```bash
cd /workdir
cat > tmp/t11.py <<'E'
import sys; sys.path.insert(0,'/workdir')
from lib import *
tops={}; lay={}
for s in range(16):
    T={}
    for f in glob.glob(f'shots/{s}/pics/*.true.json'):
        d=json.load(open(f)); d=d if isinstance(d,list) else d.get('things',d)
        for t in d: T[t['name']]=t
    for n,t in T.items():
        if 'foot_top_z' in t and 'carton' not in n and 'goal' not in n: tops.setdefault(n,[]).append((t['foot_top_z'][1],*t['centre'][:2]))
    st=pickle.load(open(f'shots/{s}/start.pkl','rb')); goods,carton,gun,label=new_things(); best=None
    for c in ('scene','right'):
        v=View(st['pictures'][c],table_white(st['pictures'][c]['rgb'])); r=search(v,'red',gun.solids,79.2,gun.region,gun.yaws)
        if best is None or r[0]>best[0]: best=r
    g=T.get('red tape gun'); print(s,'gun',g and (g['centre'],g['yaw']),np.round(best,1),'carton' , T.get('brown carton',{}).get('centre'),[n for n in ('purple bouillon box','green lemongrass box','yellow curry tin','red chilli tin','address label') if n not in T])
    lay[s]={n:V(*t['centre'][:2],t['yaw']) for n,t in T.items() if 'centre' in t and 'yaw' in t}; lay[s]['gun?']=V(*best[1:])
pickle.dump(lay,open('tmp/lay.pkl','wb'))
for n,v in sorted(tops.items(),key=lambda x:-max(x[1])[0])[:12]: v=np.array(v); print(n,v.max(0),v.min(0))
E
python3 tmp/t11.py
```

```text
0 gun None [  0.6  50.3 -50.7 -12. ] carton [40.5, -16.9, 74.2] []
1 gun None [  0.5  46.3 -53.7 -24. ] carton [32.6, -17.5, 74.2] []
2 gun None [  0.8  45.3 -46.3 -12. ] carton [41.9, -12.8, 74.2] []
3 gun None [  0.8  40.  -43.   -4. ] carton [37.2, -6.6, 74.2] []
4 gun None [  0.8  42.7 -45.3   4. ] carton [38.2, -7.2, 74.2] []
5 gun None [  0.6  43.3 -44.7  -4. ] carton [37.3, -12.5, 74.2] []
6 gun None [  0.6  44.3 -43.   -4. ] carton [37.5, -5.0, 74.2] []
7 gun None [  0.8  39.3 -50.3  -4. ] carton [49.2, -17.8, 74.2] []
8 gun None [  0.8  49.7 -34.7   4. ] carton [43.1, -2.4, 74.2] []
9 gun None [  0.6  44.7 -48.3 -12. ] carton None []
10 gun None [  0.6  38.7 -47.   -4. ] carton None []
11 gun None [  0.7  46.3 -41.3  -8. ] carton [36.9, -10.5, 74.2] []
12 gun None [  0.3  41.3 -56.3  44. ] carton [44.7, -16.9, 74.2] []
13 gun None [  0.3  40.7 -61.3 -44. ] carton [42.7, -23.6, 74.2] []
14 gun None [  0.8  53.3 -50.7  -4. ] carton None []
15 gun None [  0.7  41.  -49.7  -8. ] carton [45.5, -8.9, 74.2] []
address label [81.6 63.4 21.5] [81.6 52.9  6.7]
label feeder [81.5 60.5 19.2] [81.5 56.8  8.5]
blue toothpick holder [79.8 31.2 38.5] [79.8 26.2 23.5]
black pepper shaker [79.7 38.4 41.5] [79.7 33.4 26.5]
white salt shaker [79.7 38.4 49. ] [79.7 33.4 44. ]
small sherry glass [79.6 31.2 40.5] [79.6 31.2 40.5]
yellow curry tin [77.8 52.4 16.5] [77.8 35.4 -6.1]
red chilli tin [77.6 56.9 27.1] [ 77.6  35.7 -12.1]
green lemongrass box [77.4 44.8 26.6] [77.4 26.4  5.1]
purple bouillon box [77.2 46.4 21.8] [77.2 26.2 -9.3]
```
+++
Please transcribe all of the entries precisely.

```bash
cd /workdir
cat > tmp/t11.py <<'E'
import sys; sys.path.insert(0,'/workdir')
from lib import *
tops={}; lay={}
for s in range(16):
    T={}
    for f in glob.glob(f'shots/{s}/pics/*.true.json'):
        d=json.load(open(f)); d=d if isinstance(d,list) else d.get('things',d)
        for t in d: T[t['name']]=t
    for n,t in T.items():
        if 'foot_top_z' in t and 'carton' not in n and 'goal' not in n: tops.setdefault(n,[]).append((t['foot_top_z'][1],*t['centre'][:2]))
    st=pickle.load(open(f'shots/{s}/start.pkl','rb')); goods,carton,gun,label=new_things(); best=None
    for c in ('scene','right'):
        v=View(st['pictures'][c],table_white(st['pictures'][c]['rgb'])); r=search(v,'red',gun.solids,79.2,gun.region,gun.yaws)
        if best is None or r[0]>best[0]: best=r
    g=T.get('red tape gun'); print(s,'gun',g and (g['centre'],g['yaw']),np.round(best,1),'carton' , T.get('brown carton',{}).get('centre'),[n for n in ('purple bouillon box','green lemongrass box','yellow curry tin','red chilli tin','address label') if n not in T])
    lay[s]={n:V(*t['centre'][:2],t['yaw']) for n,t in T.items() if 'centre' in t and 'yaw' in t}; lay[s]['gun?']=V(*best[1:])
pickle.dump(lay,open('tmp/lay.pkl','wb'))
for n,v in sorted(tops.items(),key=lambda x:-max(x[1])[0])[:12]: v=np.array(v); print(n,v.max(0),v.min(0))
E
python3 tmp/t11.py
```

```text
0 gun None [  0.6  50.3 -50.7 -12. ] carton [40.5, -16.9, 74.2] []
1 gun None [  0.5  46.3 -53.7 -24. ] carton [32.6, -17.5, 74.2] []
2 gun None [  0.8  45.3 -46.3 -12. ] carton [41.9, -12.8, 74.2] []
3 gun None [  0.8  40.  -43.   -4. ] carton [37.2, -6.6, 74.2] []
4 gun None [  0.8  42.7 -45.3   4. ] carton [38.2, -7.2, 74.2] []
5 gun None [  0.6  43.3 -44.7  -4. ] carton [37.3, -12.5, 74.2] []
6 gun None [  0.6  44.3 -43.   -4. ] carton [37.5, -5.0, 74.2] []
7 gun None [  0.8  39.3 -50.3  -4. ] carton [49.2, -17.8, 74.2] []
8 gun None [  0.8  49.7 -34.7   4. ] carton [43.1, -2.4, 74.2] []
9 gun None [  0.6  44.7 -48.3 -12. ] carton None []
10 gun None [  0.6  38.7 -47.   -4. ] carton None []
11 gun None [  0.7  46.3 -41.3  -8. ] carton [36.9, -10.5, 74.2] []
12 gun None [  0.3  41.3 -56.3  44. ] carton [44.7, -16.9, 74.2] []
13 gun None [  0.3  40.7 -61.3 -44. ] carton [42.7, -23.6, 74.2] []
14 gun None [  0.8  53.3 -50.7  -4. ] carton None []
15 gun None [  0.7  41.  -49.7  -8. ] carton [45.5, -8.9, 74.2] []
address label [81.6 63.4 21.5] [81.6 52.9  6.7]
label feeder [81.5 60.5 19.2] [81.5 56.8  8.5]
blue toothpick holder [79.8 31.2 38.5] [79.8 26.2 23.5]
black pepper shaker [79.7 38.4 41.5] [79.7 33.4 26.5]
white salt shaker [79.7 38.4 49. ] [79.7 33.4 44. ]
small sherry glass [79.6 31.2 40.5] [79.6 31.2 40.5]
yellow curry tin [77.8 52.4 16.5] [77.8 35.4 -6.1]
red chilli tin [77.6 56.9 27.1] [ 77.6  35.7 -12.1]
green lemongrass box [77.4 44.8 26.6] [77.4 26.4  5.1]
purple bouillon box [77.2 46.4 21.8] [77.2 26.2 -9.3]
```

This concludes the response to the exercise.